もう少し歩いたところに、大きな牧場があります。

ねこは牧場で働いている人たちに、

ねこ:「今から、王様が来ます。この牧場はだれのものかと聞かれたら、カラバ王子のものだと言ってください!おいしいパンをプレゼントします!」

 

そのあと、王様の馬車が畑のところに来ました。

王様:「広い畑だ。おい、この畑はだれのものだ?」

畑の人:「これは、全部カラバ王子のものです!」

王様:「ほほう。」

 

王様は、次に牧場に行きました。

王様:「大きな牧場だな。これはだれのものだ?」

牧場の人:「これは、カラバ王子の牧場です!」

王様:「カラバ王子は、とても大きな畑や牧場を持っているんだな。すごい。」

 

そのころ、ねこはこのあたりで一番怖い魔王(まおう)のお城へ行っていました。

実は、さっきの畑や牧場は全部この魔王のものだったのです。

ねこは、魔王のところへあいさつしにいきました。

※魔王:悪い王様です。魔法(マジック)が使えます。

 

ねこ:「こんにちは!魔王さま!」

魔王:「なんだ?この小さいねこは。どこから入ってきた?」

ねこ:「いや~魔王さまは本当にすごいですよね~!あの畑も、この大きなお城も全部魔王さまのものなんですから!」

ねこは、魔王をたくさんほめました。

ねこ:「魔王さまは、マジックで何にでもなれると聞きましたが、本当ですか。」

魔王:「本当だよ。」

ねこ:「じゃあ、大きなライオンになれますか。」

魔王:「もちろんだ。ガオーーーー!」

魔王は、マジックでライオンになりました。

ねこ:「うひゃーーーー!怖い!私が食べられてしまう!じゃあ、次はとても小さいねずみになれますか。」

魔王:「できるぞ。ほら、見ろ。」

魔王はすぐに小さいねずみになりました。

魔王:「チューチュー!」

ねこ:「今だ!」

ねこは、ねずみをパクっと食べてしましました。

 

ちょうどその時、王様がこの魔王のお城まできました。

ねこ:「ようこそ!王様!ここがカラバ王子のお家でございます!」

王様:「なんて大きいんだ!!カラバ王子は、やさしいし、こんなに大きなお城や畑を持っている!すばらしい人だ!」

王様は、よろこびました。

王様:「是非、うちの娘と結婚してくれ!」

男 :「ええ!いいんですか!」

王様のむすめも男が気に入ったようです。

こうして、二人は結婚し、魔王のお城で暮らしました。

ねこ:「私をもらって幸せでしょう?ご主人様!!」

 

 

いかがでしたか。

ねこが王様にたくさんうそをついていたので、結婚したあとの男とお姫様が少し心配ですね。本当のことを知られたら大変です!

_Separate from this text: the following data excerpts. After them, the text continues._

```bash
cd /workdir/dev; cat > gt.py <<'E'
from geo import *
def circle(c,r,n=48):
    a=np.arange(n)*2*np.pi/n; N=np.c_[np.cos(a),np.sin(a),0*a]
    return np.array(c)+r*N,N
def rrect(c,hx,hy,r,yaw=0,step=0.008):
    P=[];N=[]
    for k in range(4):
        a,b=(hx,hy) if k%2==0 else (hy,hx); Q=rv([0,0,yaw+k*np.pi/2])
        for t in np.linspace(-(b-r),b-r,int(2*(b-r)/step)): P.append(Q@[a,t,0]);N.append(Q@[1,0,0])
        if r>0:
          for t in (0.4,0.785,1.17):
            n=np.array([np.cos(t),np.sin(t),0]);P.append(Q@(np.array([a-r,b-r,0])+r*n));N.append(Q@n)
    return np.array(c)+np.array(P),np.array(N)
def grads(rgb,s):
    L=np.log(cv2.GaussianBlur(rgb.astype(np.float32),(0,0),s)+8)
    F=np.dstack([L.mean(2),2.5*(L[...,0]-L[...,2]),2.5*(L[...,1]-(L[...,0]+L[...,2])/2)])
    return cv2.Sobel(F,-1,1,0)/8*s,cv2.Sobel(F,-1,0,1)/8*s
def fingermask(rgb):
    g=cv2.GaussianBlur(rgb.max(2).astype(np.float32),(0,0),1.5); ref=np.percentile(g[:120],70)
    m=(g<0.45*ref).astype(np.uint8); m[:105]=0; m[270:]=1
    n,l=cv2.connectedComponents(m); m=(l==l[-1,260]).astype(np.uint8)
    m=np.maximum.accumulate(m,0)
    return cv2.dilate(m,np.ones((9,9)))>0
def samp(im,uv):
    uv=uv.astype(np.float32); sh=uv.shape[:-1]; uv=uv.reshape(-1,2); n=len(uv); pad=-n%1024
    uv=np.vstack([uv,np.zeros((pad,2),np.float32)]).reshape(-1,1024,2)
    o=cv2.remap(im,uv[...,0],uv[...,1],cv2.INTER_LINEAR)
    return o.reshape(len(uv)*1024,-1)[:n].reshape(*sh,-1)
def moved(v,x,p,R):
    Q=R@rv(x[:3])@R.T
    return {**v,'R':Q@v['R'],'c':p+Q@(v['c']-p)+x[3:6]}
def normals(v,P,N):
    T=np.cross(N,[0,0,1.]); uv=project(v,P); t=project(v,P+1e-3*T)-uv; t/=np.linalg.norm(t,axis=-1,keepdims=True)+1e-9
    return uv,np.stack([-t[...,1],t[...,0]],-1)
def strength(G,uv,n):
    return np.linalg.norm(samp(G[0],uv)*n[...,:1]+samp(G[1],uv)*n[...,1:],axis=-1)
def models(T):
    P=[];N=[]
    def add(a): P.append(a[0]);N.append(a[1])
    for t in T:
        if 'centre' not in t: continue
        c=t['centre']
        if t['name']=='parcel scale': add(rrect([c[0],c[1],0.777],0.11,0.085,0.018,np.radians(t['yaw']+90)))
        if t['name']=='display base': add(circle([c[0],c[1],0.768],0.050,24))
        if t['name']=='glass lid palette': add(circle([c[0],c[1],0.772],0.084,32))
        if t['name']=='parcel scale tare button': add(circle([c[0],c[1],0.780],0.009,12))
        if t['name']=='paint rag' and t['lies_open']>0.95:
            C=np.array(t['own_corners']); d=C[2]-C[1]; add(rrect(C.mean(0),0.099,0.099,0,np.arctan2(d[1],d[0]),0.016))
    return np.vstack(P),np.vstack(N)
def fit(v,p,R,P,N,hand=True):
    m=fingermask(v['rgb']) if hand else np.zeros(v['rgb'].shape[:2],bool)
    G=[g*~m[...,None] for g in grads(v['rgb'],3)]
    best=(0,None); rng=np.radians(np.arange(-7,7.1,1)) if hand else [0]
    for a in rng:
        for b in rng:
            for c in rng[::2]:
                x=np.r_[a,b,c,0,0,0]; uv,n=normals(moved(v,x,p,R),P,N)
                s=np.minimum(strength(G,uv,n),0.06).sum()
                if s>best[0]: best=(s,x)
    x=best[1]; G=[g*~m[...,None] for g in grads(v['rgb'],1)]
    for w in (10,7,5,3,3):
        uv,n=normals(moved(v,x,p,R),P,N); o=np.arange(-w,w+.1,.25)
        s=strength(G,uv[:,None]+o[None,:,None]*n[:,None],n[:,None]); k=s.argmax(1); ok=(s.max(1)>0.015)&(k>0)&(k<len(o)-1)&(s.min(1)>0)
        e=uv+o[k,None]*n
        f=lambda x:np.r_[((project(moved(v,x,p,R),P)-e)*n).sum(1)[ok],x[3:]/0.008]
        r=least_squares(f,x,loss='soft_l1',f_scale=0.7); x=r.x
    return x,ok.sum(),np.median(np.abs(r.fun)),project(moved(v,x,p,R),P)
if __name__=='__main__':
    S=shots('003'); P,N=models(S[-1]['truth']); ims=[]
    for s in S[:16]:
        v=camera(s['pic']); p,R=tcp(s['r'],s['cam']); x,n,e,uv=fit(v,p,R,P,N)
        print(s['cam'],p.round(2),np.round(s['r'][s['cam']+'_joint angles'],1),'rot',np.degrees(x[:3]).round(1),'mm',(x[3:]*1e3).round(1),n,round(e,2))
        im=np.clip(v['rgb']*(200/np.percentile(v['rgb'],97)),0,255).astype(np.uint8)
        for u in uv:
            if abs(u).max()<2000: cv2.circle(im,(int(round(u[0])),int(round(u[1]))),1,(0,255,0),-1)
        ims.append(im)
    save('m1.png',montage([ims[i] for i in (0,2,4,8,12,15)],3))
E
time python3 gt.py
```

このお話の教訓は、役に立たないと思っても、実は役に立つものがあるから、最初の印象だけで決めてはいけないということなのでしょうね。

 

 

さて、今回はこのお話の中から文法を一つ取り上げて見てみましょう。

 

「ようこそ!王様!ここがカラバ王子のお家でございます!」

 

●「ございます」の使い方

日本に住んでいる方なら、一度は「ございます」という言葉を耳にしたことがあるでしょう。

「ございます」はどんな意味でしょうか。

①あります

 

Sample1 かばん売り場はあちらにございます。

Sample2 会場の場所に変更がございます。

 

②~です

Sample3 佐藤でございます。よろしくお願いいたします。

Sample4 こちらは、当ホテルのスイートルームでございます。

 

「ございます」は尊敬語や謙譲語ではなく、「あります」「です」の丁寧な表現です。

「~です」の尊敬語「いらっしゃいます」との違いも見てみましょう。

 

Sample1 (教授に)こちらは教授のパソコンでございますか。

Sample2 (初めて会う教授に)あの…、佐藤教授でいらっしゃいますか。

 

Sample1のような場合は、教授の持ち物についての質問なので、「~でございますか」を使うのが自然ですね。ここで「いらっしゃいますか」を使うと、「パソコン」が目上の人のような感じがしてしまいます!

Sample2のように教授(目上の人)のことを直接聞く時は、尊敬語の「~でいらっしゃいますか」を使うのが良いです。

また、奥さんや子供など、教授の身の回りの人についての質問にも「~でいらっしゃいますか」を使います。

 

Sample3 (写真を見ながら)こちらが教授のお子さんでいらっしゃいますか。

 

いかがでしたか。

レストランなどでよく聞く「~でございます」ですが、いざ自分が誰かと話している時に使おうとすると、尊敬語を使うのか丁寧表現を使うのか混乱してしまうこともありますよね。

上でご説明した通り、たとえ目上の人のものであっても、物に対しては尊敬語をあまり使わないんですね。

私たちJLSのブログでは、こうした文法解説や日本語読み物を定期的にアップしていますので、是非また見に来てくださいね。

それでは、また次回のブログでお会いしましょう!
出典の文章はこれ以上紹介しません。